Dijelaskan Adib, Sidang Isbat penting dilakukan karena Indonesia bukan negara agama, bukan juga negara sekuler. “Indonesia tidak bisa menyerahkan urusan agama sepenuhnya kepada orang per orang atau golongan,” kata Adib sebagaimana dikutip dari laman resmi Kementerian Agama RI Minggu 10 Maret 2024.

Sidang Isbat ditegaskan Adib, sangat penting untuk dilakukan karena ada banyak organisasi kemasyarakatan (Ormas) Islam di Indonesia. Setiap Ormas Islam memiliki metode dan standar masing-masing dalam penetapan awal bulan Hijriyah.

Menurut Adib, tidak jarang pandangan satu dengan lainnya berbeda, seiring dengan adanya perbedaan mazhab serta metode yang digunakan. Sidang Isbat menjadi forum, wadah, sekaligus mekanisme pengambilan keputusan.

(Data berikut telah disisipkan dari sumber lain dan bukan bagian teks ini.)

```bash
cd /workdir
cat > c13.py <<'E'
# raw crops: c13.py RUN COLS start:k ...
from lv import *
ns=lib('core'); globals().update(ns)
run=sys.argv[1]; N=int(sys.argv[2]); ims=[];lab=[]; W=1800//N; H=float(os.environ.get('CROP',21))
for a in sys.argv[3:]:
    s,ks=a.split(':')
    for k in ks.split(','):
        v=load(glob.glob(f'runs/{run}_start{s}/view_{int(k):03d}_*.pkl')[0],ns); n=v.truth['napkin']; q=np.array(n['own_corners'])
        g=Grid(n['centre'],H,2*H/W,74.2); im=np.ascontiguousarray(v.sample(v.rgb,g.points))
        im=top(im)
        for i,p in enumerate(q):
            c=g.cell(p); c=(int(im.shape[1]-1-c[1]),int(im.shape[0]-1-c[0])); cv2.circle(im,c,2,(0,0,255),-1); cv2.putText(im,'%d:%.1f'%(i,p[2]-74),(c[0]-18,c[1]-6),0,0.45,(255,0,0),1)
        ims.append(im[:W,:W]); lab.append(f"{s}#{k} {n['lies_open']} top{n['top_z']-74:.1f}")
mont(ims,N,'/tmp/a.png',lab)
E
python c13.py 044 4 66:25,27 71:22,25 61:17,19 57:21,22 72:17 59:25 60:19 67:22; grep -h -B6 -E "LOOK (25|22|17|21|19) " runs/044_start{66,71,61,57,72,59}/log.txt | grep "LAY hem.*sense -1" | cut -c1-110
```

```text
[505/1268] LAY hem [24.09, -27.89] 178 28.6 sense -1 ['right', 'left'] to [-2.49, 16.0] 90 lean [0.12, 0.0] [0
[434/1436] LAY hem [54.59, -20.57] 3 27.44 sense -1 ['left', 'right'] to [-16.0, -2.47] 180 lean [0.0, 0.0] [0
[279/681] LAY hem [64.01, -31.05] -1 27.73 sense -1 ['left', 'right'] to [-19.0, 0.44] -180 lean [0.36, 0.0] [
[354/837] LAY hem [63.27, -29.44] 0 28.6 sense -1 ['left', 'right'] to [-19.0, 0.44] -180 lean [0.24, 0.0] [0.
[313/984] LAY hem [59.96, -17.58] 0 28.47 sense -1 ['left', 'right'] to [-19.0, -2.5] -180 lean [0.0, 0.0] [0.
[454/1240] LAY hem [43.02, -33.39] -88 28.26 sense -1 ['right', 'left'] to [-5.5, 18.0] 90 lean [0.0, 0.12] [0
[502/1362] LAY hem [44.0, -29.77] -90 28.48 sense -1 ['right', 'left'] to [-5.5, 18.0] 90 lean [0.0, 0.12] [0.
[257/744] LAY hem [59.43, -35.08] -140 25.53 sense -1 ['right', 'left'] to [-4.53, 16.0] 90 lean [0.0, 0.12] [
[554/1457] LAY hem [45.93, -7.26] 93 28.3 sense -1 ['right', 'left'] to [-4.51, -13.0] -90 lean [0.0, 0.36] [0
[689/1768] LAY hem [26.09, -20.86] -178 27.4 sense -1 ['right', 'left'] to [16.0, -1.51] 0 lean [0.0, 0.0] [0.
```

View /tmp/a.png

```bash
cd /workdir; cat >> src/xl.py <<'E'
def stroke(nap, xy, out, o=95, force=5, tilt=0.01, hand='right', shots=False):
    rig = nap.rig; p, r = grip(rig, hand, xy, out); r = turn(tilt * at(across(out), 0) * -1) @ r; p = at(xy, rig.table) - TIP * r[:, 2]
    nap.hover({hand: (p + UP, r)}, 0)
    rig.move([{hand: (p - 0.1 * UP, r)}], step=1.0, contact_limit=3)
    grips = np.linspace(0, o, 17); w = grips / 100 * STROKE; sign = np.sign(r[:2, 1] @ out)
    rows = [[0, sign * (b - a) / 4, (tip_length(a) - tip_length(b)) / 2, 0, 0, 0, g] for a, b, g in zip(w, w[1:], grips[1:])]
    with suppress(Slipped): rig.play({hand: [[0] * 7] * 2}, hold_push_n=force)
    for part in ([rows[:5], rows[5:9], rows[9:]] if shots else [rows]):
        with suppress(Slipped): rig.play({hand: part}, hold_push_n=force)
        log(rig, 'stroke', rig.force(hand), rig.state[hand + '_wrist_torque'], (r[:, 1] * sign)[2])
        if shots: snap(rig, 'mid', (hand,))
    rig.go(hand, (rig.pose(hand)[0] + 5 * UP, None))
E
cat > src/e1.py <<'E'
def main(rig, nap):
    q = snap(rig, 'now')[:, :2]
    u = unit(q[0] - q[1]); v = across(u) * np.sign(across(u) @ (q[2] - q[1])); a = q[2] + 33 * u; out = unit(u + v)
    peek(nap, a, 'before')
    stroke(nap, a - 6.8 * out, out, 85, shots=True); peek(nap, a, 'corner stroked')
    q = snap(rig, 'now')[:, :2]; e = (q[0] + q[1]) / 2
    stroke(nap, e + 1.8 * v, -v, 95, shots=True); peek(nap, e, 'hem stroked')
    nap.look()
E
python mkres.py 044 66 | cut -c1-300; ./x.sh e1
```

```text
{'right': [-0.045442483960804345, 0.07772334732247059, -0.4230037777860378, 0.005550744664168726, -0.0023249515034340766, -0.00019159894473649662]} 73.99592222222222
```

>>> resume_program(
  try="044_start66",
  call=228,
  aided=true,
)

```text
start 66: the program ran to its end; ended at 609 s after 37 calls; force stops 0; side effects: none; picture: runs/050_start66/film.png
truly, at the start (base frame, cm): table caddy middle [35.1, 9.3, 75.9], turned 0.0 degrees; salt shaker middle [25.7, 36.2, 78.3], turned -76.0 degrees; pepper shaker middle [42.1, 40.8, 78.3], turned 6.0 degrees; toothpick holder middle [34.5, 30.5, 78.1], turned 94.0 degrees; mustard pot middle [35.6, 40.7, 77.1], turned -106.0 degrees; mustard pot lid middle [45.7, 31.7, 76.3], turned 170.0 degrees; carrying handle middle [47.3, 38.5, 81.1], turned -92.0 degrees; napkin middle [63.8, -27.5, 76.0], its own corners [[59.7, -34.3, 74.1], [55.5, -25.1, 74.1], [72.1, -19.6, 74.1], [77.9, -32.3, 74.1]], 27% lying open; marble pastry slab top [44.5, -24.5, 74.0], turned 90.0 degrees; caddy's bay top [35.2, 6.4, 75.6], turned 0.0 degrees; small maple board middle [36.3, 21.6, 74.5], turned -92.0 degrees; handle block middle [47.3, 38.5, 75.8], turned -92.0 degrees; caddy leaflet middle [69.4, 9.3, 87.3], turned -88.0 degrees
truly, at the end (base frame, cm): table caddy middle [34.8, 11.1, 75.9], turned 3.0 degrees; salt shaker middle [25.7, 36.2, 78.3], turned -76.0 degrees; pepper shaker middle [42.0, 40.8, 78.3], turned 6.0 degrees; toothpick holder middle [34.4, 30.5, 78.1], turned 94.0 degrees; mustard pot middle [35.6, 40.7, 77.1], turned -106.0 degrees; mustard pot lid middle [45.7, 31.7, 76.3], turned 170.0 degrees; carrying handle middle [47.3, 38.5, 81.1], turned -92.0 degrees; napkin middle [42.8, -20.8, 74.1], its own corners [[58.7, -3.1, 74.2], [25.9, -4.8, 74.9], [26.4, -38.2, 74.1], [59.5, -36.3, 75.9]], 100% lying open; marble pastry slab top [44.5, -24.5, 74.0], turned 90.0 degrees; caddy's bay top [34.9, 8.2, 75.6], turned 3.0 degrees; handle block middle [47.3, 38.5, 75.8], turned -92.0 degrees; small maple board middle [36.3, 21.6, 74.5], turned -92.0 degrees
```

Baca Juga: Hasil Sidang Isbat Tetapkan 1 Syawal 1444 Hijriah Jatuh Pada Hari Sabtu 22 April 2023 Masehi

“Sidang Isbat dibutuhkan sebagai forum bersama mengambil keputusan. Ini diperlukan sebagai bentuk kehadiran negara dalam memberikan acuan bagi umat Islam untuk mengawali puasa Ramadan dan berlebaran," ujar Adib.

Menurut Adib, dalam prosesnya, sidang isbat menjadi forum musyawarah para ulama, pakar astronomi, ahli ilmu falak dari berbagai ormas Islam. “Termasuk instansi terkait dalam menentukan awal bulan Ramadan, Syawal, dan Zulhijah,” tambah Adib.

Sidang Isbat juga menurut Adib, dihadiri Duta Besar Negara Sahabat, Ketua Komisi VIII DPR RI, Perwakilan Mahkamah Agung, Perwakilan Majelis Ulama Indonesia (MUI), Perwakilan Badan Meteorologi, Klimatologi dan Geofisika (BMKG), Perwakilan Badan Informasi Geospasial (BIG), Perwakilan Badan Riset dan Inovasi Nasional (BRIN) Perwakilan Bosscha Institut Teknologi Bandung (ITB), Perwakilan Planetarium Jakarta, Pakar Falak dari Ormas-ormas Islam, Anggota Tim Hisab Rukyat Kementerian Agama, dan Pimpinan Organisasi Kemasyarakatan Islam dan Pondok Pesantren.

Baca Juga: Tentukan 1 Syawal 1444 Hijriah, Kemenag Akan Gelar Sidang Isbat Kamis 20 April 2023 Mendatang

“Hasil musyawarah dalam sidang isbat ditetapkan oleh Menteri Agama agar mendapatkan kekuatan hukum. Jadi bukan pemerintah yang menentukan jatuhnya awal Ramadan, Syawal, dan Zulhijah. Pemerintah hanya menetapkan hasil musyawarah para pihak yang terlibat dalam sidang isbat,” sebut Adib.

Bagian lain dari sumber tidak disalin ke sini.